Fat, Dumb and Happy
Steeped in the management lore of California’s Silicon Valley, Professor Gary Hamel seems an unlikely guide for the chemical industry, but his EPCA speech this morning was truly provocative.
Hamel argued for changing today’s management paradigm of demanding conformity to get productivity gains to one of valuing diversity, allowing employees more freedom and flexibility to generate a constant stream of new ideas, some of which will be the winning ideas of the future.
He drew lessons from Google and W.L. Gore. Common threads were: horizontal as well as vertical reporting lines; employees with time allocated for thinking and crazy ideas; uninhibited information sharing; small, independent teams to generate ideas; and peer review to gauge performance and even salaries.

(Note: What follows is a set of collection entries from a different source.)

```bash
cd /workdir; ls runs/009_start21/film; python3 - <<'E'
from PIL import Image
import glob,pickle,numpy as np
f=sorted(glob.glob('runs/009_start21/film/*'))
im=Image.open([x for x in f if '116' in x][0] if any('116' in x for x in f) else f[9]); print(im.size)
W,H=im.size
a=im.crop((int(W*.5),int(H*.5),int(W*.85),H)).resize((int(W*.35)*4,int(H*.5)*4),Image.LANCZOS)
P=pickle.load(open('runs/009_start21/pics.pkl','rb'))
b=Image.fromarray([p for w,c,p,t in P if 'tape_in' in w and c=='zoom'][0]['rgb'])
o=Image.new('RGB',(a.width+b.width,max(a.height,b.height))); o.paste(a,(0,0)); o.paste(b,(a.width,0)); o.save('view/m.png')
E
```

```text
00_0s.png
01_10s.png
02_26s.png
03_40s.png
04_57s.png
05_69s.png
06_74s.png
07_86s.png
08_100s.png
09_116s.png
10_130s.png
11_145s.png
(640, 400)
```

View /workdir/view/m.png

Can any of this make sense to chemical companies? The answer is that it better had. An industry enjoying the good times, characterized by sheer bigness, high capital intensity, and a drive to low costs, can feel itself unassailable from new ideas.

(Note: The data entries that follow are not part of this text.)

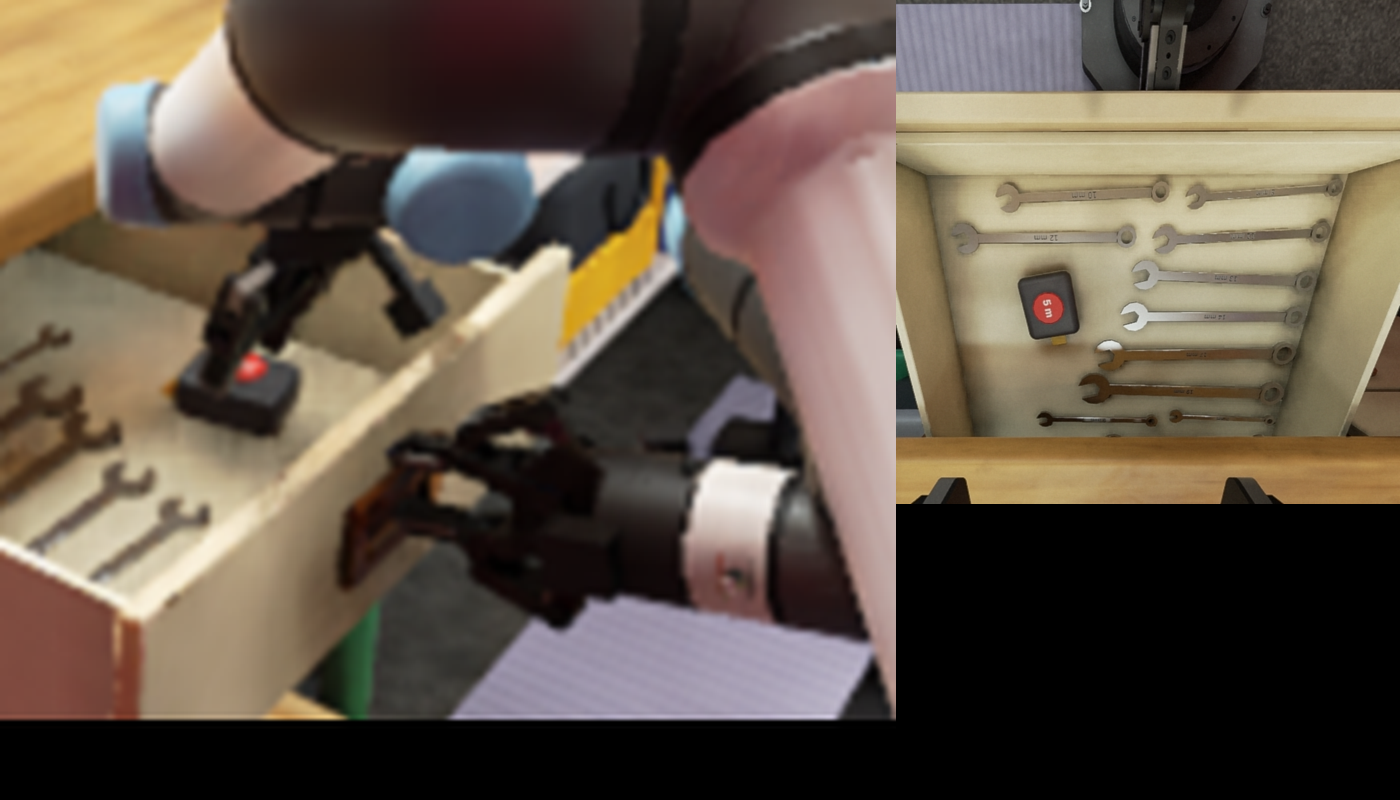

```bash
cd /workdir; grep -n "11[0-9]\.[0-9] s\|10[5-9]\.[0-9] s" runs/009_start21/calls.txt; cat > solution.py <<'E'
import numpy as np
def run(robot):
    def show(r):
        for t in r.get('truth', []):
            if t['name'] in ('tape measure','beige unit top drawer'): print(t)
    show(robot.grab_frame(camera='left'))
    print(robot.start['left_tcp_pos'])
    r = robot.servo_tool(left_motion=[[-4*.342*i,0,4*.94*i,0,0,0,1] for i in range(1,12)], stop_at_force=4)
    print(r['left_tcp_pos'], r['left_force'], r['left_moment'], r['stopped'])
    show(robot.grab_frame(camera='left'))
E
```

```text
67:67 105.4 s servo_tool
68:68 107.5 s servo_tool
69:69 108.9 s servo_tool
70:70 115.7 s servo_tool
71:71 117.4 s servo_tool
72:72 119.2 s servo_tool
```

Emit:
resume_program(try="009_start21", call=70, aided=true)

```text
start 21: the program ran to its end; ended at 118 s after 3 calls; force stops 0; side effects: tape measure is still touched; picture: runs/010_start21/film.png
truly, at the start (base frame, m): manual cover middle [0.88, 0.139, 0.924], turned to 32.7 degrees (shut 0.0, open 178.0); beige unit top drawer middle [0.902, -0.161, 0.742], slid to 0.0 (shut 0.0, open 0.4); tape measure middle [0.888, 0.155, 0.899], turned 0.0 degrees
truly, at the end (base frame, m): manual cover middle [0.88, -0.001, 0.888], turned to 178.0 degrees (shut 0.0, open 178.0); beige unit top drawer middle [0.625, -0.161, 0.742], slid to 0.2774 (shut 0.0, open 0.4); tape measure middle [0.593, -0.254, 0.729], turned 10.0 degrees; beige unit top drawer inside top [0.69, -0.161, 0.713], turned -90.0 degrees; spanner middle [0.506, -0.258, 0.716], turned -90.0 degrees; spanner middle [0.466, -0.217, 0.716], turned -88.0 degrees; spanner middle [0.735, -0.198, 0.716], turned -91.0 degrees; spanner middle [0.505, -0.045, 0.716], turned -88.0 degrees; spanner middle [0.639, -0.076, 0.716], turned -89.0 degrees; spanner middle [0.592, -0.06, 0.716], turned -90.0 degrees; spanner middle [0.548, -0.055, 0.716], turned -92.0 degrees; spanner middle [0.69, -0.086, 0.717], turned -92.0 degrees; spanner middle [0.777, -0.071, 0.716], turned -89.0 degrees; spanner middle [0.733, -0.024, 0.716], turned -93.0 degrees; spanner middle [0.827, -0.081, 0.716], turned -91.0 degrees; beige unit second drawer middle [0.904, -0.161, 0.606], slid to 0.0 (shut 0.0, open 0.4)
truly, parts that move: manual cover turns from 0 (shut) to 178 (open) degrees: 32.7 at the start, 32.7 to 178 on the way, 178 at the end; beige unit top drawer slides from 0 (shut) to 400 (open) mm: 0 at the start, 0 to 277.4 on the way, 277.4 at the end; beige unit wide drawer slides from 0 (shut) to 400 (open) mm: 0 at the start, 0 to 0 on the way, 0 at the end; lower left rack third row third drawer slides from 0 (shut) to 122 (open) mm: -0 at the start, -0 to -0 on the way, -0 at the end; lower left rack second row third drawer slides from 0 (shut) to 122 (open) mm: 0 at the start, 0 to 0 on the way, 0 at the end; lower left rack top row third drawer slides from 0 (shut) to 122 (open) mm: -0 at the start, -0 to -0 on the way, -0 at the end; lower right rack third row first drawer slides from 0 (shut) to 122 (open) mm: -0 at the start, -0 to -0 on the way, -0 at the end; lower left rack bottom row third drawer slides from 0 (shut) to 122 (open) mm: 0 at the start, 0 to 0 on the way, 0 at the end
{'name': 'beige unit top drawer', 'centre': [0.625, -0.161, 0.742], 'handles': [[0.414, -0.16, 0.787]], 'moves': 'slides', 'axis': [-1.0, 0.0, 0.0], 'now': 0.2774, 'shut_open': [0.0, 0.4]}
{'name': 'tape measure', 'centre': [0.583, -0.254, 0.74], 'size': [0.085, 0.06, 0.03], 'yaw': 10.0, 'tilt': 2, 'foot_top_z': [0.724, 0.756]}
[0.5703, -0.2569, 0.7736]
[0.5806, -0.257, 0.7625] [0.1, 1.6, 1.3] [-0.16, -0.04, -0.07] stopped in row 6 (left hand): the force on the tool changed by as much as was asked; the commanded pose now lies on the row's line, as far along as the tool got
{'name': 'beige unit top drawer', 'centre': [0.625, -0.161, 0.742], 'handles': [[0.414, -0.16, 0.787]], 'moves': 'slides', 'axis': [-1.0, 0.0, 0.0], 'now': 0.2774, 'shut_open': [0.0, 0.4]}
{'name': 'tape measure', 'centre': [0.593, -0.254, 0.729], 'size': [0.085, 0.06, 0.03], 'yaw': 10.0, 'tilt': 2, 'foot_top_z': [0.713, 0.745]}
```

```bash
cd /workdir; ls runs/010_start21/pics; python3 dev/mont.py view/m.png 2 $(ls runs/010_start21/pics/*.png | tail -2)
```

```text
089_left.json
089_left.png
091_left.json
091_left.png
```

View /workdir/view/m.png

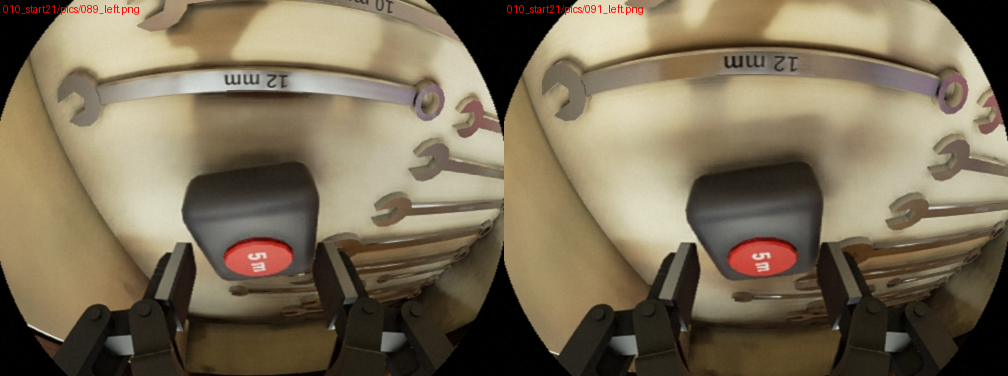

Unfortunately, that production-efficiency mentality also dislocates the industry from innovation in its processes, its marketing and its ability to respond to change. And it dislocates the industry from its future workforce, the emerging army of the peer reviewed, who care little for a life of conformity.
It is time to listen to the Hamels of the world and loosen the reins to our employees just a little. Challenge structures, challenge ways of working, challenge the way we reward performance and exult in a little creative anarchy. Above all, let’s stop being just the fat, dumb and happy proponents of low-cost production of today, and become the (slightly paranoid, slightly off-balance) innovators of tomorrow.